Pomegranate seeds appear in the Greek myth of the goddess Demeter, protector of grain, crops, and the earth's bounty, and her daughter Persephone. 

One day Persephone was picking flowers when Hades, the king of the underworld, seized her and carried her to his dark realm to be his bride. Grief-stricken, Demeter refused to let crops grow.  All of humankind would have starved had not Zeus ordered Hades to release Persephone. Hades let her go, but first he convinced her to eat some pomegranate seeds. Having once eaten the food of the underworld, Persephone could never be free of the place.

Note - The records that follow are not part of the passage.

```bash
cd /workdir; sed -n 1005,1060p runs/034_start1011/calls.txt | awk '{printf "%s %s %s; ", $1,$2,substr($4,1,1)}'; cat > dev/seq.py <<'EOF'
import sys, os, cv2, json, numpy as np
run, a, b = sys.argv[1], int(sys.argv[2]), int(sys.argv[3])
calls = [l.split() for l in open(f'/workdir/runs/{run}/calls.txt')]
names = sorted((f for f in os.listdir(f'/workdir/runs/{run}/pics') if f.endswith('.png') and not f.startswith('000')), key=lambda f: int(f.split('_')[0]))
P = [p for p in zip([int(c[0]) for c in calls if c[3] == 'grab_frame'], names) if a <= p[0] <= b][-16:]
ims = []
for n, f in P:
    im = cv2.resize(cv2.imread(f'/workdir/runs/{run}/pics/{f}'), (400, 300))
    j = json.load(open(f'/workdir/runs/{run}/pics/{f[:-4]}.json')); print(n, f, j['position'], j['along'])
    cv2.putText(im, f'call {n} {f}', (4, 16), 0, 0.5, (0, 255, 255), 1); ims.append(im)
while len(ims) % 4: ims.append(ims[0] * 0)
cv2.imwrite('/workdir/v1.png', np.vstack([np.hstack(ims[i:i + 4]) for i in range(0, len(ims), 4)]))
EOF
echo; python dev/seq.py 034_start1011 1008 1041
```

Henceforth she was fated to spend part of each year with Hades. 

Dante Gabriel Rossetti's painting of Persephone - model Jane Morris       

When Persephone goes back to Hades, the world turns barren, but when she returns to her mother, the earth produces flowers, fruit, and grain. Thus this ancient Greek myth gave rise to an explanation for the seasons.

I love the sculptural shape and form of a pomegranite, and the way that it's protective crimson leathery shell safely carries its cargo of shiny red seeds, resembling a jeweller's pouch filled with rubies.

We were both thrilled and delighted when we opened one of our presents on Christmas morning which contained a painting of a pomegranite. A gift that had been especially painted for us by one of our greatly loved granddaughters.